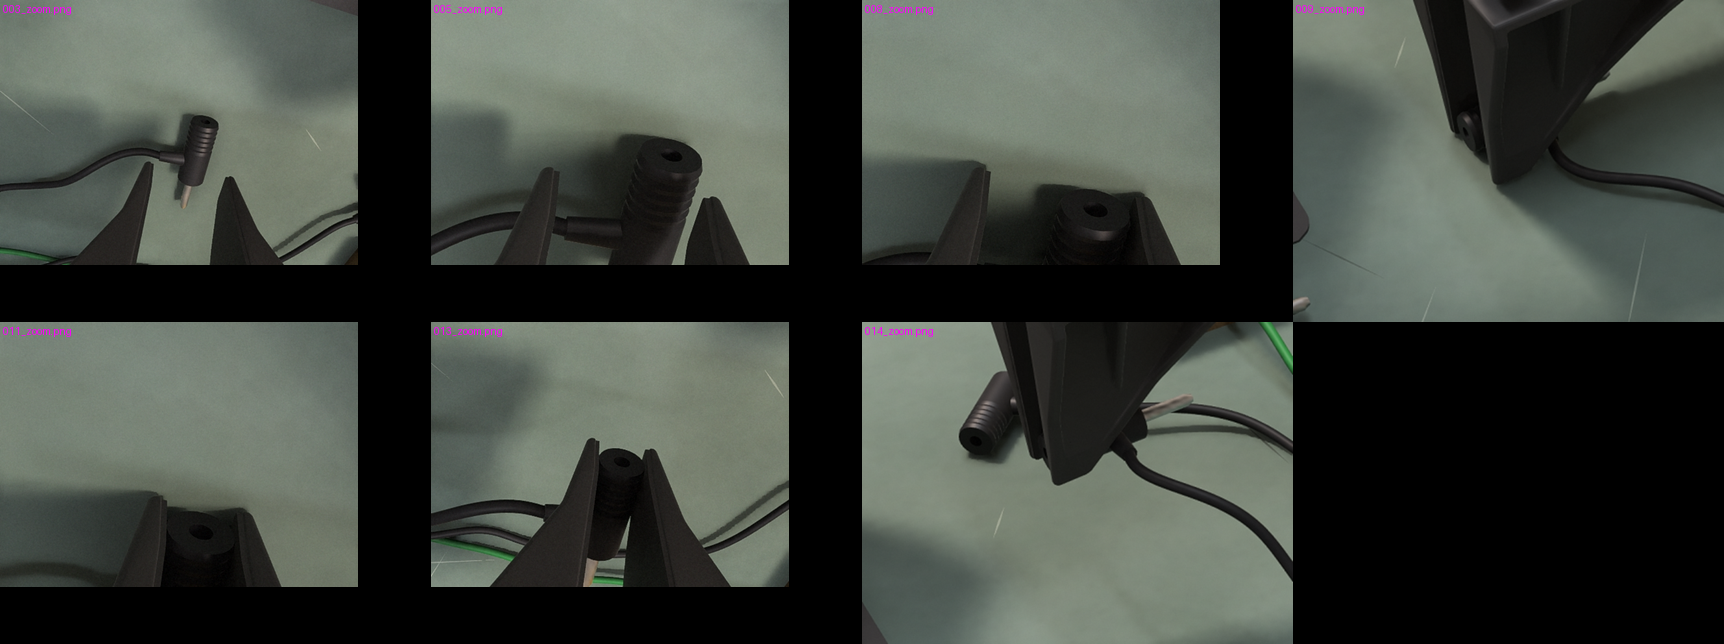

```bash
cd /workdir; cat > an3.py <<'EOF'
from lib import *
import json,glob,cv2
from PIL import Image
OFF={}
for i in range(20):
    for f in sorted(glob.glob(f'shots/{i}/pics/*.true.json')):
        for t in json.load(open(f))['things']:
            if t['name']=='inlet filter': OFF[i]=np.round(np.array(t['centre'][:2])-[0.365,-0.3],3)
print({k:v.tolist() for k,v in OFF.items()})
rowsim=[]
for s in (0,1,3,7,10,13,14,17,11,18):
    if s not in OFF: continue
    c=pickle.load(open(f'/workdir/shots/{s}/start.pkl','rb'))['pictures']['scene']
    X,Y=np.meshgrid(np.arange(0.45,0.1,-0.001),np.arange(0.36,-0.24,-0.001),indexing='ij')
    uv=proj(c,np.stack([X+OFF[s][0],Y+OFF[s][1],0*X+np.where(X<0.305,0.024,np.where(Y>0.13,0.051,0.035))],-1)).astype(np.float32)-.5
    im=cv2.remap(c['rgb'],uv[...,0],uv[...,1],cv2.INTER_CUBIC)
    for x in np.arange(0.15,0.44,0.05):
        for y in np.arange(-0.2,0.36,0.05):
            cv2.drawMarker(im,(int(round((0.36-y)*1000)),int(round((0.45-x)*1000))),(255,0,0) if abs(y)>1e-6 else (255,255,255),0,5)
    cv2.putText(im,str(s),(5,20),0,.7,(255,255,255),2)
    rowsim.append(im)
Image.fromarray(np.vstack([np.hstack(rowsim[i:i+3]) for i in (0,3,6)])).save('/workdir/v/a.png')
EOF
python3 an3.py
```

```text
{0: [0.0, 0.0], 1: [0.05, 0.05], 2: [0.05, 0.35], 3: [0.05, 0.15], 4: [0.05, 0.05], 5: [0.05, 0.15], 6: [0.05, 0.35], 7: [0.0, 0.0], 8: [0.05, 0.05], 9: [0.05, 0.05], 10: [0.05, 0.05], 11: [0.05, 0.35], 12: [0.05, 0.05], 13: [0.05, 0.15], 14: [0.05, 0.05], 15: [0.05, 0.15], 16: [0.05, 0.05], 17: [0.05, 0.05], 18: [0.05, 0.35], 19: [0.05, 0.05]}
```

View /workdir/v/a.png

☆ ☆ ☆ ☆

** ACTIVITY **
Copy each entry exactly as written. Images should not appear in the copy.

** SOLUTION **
```bash
cd /workdir; cat > an3.py <<'EOF'
from lib import *
import json,glob,cv2
from PIL import Image
OFF={}
for i in range(20):
    for f in sorted(glob.glob(f'shots/{i}/pics/*.true.json')):
        for t in json.load(open(f))['things']:
            if t['name']=='inlet filter': OFF[i]=np.round(np.array(t['centre'][:2])-[0.365,-0.3],3)
print({k:v.tolist() for k,v in OFF.items()})
rowsim=[]
for s in (0,1,3,7,10,13,14,17,11,18):
    if s not in OFF: continue
    c=pickle.load(open(f'/workdir/shots/{s}/start.pkl','rb'))['pictures']['scene']
    X,Y=np.meshgrid(np.arange(0.45,0.1,-0.001),np.arange(0.36,-0.24,-0.001),indexing='ij')
    uv=proj(c,np.stack([X+OFF[s][0],Y+OFF[s][1],0*X+np.where(X<0.305,0.024,np.where(Y>0.13,0.051,0.035))],-1)).astype(np.float32)-.5
    im=cv2.remap(c['rgb'],uv[...,0],uv[...,1],cv2.INTER_CUBIC)
    for x in np.arange(0.15,0.44,0.05):
        for y in np.arange(-0.2,0.36,0.05):
            cv2.drawMarker(im,(int(round((0.36-y)*1000)),int(round((0.45-x)*1000))),(255,0,0) if abs(y)>1e-6 else (255,255,255),0,5)
    cv2.putText(im,str(s),(5,20),0,.7,(255,255,255),2)
    rowsim.append(im)
Image.fromarray(np.vstack([np.hstack(rowsim[i:i+3]) for i in (0,3,6)])).save('/workdir/v/a.png')
EOF
python3 an3.py
```

```text
{0: [0.0, 0.0], 1: [0.05, 0.05], 2: [0.05, 0.35], 3: [0.05, 0.15], 4: [0.05, 0.05], 5: [0.05, 0.15], 6: [0.05, 0.35], 7: [0.0, 0.0], 8: [0.05, 0.05], 9: [0.05, 0.05], 10: [0.05, 0.05], 11: [0.05, 0.35], 12: [0.05, 0.05], 13: [0.05, 0.15], 14: [0.05, 0.05], 15: [0.05, 0.15], 16: [0.05, 0.05], 17: [0.05, 0.05], 18: [0.05, 0.35], 19: [0.05, 0.05]}
```

View /workdir/v/a.png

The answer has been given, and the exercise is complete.